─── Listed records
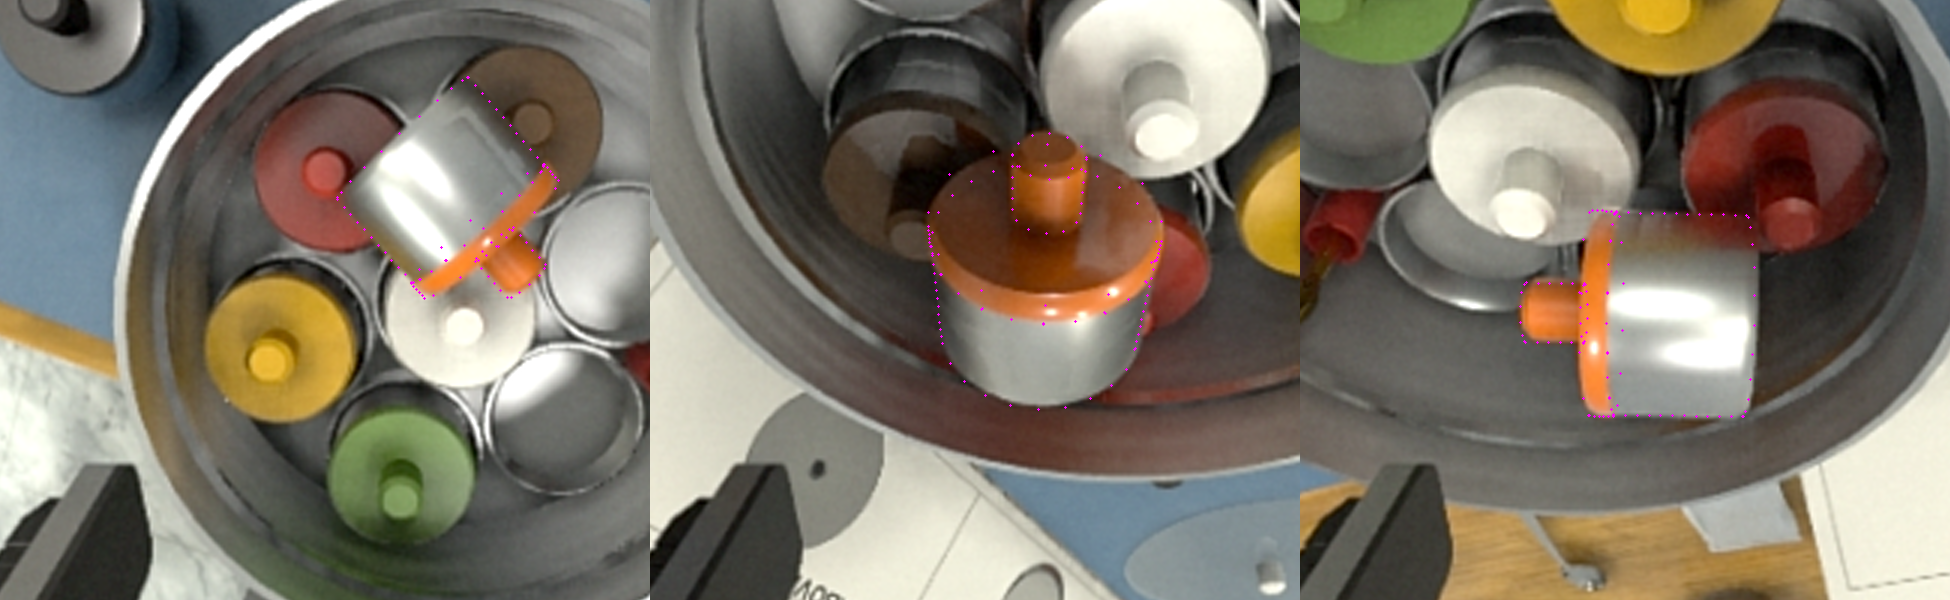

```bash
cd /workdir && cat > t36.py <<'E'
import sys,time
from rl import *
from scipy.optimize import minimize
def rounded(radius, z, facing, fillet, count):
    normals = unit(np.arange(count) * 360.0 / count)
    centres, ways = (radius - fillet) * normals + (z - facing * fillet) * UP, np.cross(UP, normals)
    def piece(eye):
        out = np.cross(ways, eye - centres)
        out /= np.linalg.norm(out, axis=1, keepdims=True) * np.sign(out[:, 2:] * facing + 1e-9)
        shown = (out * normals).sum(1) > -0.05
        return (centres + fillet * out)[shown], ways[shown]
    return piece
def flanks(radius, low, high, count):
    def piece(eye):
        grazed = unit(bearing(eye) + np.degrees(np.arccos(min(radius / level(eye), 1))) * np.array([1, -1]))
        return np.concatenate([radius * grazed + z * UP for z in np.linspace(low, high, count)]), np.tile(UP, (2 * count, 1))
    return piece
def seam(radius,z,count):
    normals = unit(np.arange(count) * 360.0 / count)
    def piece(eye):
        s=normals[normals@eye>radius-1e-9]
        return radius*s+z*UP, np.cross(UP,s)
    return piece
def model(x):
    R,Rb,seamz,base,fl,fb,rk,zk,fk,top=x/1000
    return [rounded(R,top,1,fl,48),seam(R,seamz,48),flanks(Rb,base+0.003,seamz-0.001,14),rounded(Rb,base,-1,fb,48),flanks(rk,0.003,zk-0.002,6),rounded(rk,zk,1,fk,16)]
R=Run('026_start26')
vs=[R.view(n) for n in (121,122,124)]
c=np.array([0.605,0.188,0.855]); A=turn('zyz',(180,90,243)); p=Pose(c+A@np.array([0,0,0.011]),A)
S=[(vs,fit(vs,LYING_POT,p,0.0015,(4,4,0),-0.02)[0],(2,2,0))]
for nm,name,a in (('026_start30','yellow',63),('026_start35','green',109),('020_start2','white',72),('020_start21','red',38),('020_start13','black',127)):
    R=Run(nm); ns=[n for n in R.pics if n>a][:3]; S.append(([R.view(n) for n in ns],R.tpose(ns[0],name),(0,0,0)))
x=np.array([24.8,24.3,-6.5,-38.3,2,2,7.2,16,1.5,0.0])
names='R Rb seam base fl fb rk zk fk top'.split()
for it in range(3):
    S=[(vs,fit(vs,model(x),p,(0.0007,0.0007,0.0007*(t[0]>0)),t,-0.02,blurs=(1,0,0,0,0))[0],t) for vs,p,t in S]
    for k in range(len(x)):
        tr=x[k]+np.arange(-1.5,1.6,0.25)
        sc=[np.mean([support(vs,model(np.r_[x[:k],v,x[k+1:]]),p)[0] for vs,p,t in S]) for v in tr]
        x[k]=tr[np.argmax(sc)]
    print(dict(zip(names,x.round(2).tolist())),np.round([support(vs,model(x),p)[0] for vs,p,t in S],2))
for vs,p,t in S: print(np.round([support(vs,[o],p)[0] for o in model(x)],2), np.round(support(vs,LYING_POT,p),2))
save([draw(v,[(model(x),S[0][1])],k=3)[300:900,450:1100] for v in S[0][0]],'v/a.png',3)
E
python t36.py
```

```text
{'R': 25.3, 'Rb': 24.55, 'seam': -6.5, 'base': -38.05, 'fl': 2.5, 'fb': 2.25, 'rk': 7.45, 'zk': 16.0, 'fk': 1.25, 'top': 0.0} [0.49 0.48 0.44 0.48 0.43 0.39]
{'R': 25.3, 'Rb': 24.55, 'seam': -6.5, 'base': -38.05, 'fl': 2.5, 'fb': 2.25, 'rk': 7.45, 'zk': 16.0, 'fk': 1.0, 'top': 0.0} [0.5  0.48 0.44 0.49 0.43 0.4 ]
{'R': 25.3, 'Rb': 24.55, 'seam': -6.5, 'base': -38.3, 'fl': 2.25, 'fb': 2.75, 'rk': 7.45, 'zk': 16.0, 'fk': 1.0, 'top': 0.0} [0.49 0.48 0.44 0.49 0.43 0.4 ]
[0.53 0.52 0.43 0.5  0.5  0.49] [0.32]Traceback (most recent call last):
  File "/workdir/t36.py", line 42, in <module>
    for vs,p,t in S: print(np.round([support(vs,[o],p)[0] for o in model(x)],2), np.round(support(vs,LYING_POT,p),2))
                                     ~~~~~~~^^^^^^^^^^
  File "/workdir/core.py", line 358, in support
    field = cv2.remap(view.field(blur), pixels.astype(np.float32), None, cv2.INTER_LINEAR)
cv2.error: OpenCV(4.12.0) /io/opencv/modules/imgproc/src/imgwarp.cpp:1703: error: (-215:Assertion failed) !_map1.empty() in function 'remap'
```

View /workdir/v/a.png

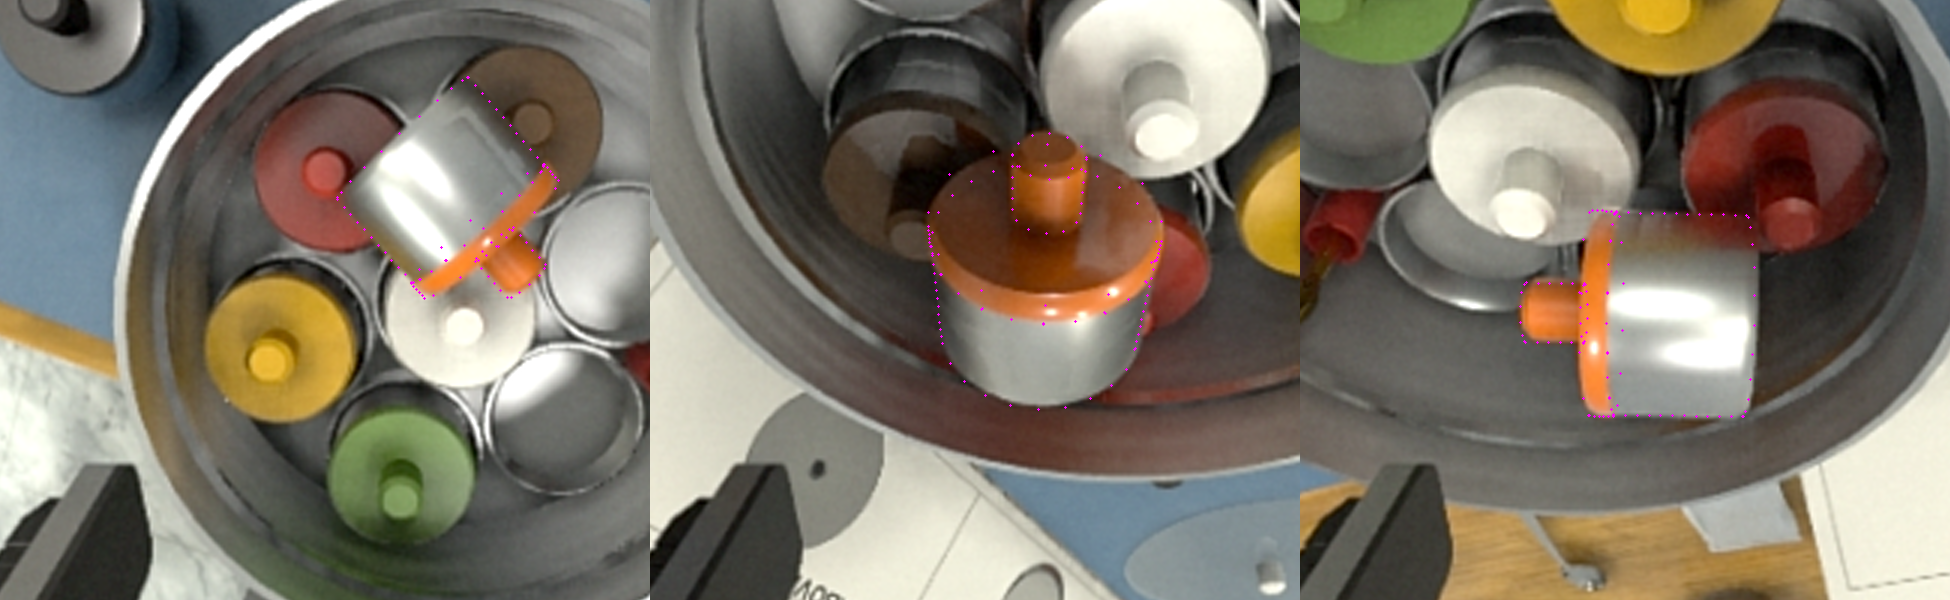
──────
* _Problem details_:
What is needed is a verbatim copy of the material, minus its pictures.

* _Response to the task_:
```bash
cd /workdir && cat > t36.py <<'E'
import sys,time
from rl import *
from scipy.optimize import minimize
def rounded(radius, z, facing, fillet, count):
    normals = unit(np.arange(count) * 360.0 / count)
    centres, ways = (radius - fillet) * normals + (z - facing * fillet) * UP, np.cross(UP, normals)
    def piece(eye):
        out = np.cross(ways, eye - centres)
        out /= np.linalg.norm(out, axis=1, keepdims=True) * np.sign(out[:, 2:] * facing + 1e-9)
        shown = (out * normals).sum(1) > -0.05
        return (centres + fillet * out)[shown], ways[shown]
    return piece
def flanks(radius, low, high, count):
    def piece(eye):
        grazed = unit(bearing(eye) + np.degrees(np.arccos(min(radius / level(eye), 1))) * np.array([1, -1]))
        return np.concatenate([radius * grazed + z * UP for z in np.linspace(low, high, count)]), np.tile(UP, (2 * count, 1))
    return piece
def seam(radius,z,count):
    normals = unit(np.arange(count) * 360.0 / count)
    def piece(eye):
        s=normals[normals@eye>radius-1e-9]
        return radius*s+z*UP, np.cross(UP,s)
    return piece
def model(x):
    R,Rb,seamz,base,fl,fb,rk,zk,fk,top=x/1000
    return [rounded(R,top,1,fl,48),seam(R,seamz,48),flanks(Rb,base+0.003,seamz-0.001,14),rounded(Rb,base,-1,fb,48),flanks(rk,0.003,zk-0.002,6),rounded(rk,zk,1,fk,16)]
R=Run('026_start26')
vs=[R.view(n) for n in (121,122,124)]
c=np.array([0.605,0.188,0.855]); A=turn('zyz',(180,90,243)); p=Pose(c+A@np.array([0,0,0.011]),A)
S=[(vs,fit(vs,LYING_POT,p,0.0015,(4,4,0),-0.02)[0],(2,2,0))]
for nm,name,a in (('026_start30','yellow',63),('026_start35','green',109),('020_start2','white',72),('020_start21','red',38),('020_start13','black',127)):
    R=Run(nm); ns=[n for n in R.pics if n>a][:3]; S.append(([R.view(n) for n in ns],R.tpose(ns[0],name),(0,0,0)))
x=np.array([24.8,24.3,-6.5,-38.3,2,2,7.2,16,1.5,0.0])
names='R Rb seam base fl fb rk zk fk top'.split()
for it in range(3):
    S=[(vs,fit(vs,model(x),p,(0.0007,0.0007,0.0007*(t[0]>0)),t,-0.02,blurs=(1,0,0,0,0))[0],t) for vs,p,t in S]
    for k in range(len(x)):
        tr=x[k]+np.arange(-1.5,1.6,0.25)
        sc=[np.mean([support(vs,model(np.r_[x[:k],v,x[k+1:]]),p)[0] for vs,p,t in S]) for v in tr]
        x[k]=tr[np.argmax(sc)]
    print(dict(zip(names,x.round(2).tolist())),np.round([support(vs,model(x),p)[0] for vs,p,t in S],2))
for vs,p,t in S: print(np.round([support(vs,[o],p)[0] for o in model(x)],2), np.round(support(vs,LYING_POT,p),2))
save([draw(v,[(model(x),S[0][1])],k=3)[300:900,450:1100] for v in S[0][0]],'v/a.png',3)
E
python t36.py
```

```text
{'R': 25.3, 'Rb': 24.55, 'seam': -6.5, 'base': -38.05, 'fl': 2.5, 'fb': 2.25, 'rk': 7.45, 'zk': 16.0, 'fk': 1.25, 'top': 0.0} [0.49 0.48 0.44 0.48 0.43 0.39]
{'R': 25.3, 'Rb': 24.55, 'seam': -6.5, 'base': -38.05, 'fl': 2.5, 'fb': 2.25, 'rk': 7.45, 'zk': 16.0, 'fk': 1.0, 'top': 0.0} [0.5  0.48 0.44 0.49 0.43 0.4 ]
{'R': 25.3, 'Rb': 24.55, 'seam': -6.5, 'base': -38.3, 'fl': 2.25, 'fb': 2.75, 'rk': 7.45, 'zk': 16.0, 'fk': 1.0, 'top': 0.0} [0.49 0.48 0.44 0.49 0.43 0.4 ]
[0.53 0.52 0.43 0.5  0.5  0.49] [0.32]Traceback (most recent call last):
  File "/workdir/t36.py", line 42, in <module>
    for vs,p,t in S: print(np.round([support(vs,[o],p)[0] for o in model(x)],2), np.round(support(vs,LYING_POT,p),2))
                                     ~~~~~~~^^^^^^^^^^
  File "/workdir/core.py", line 358, in support
    field = cv2.remap(view.field(blur), pixels.astype(np.float32), None, cv2.INTER_LINEAR)
cv2.error: OpenCV(4.12.0) /io/opencv/modules/imgproc/src/imgwarp.cpp:1703: error: (-215:Assertion failed) !_map1.empty() in function 'remap'
```

View /workdir/v/a.png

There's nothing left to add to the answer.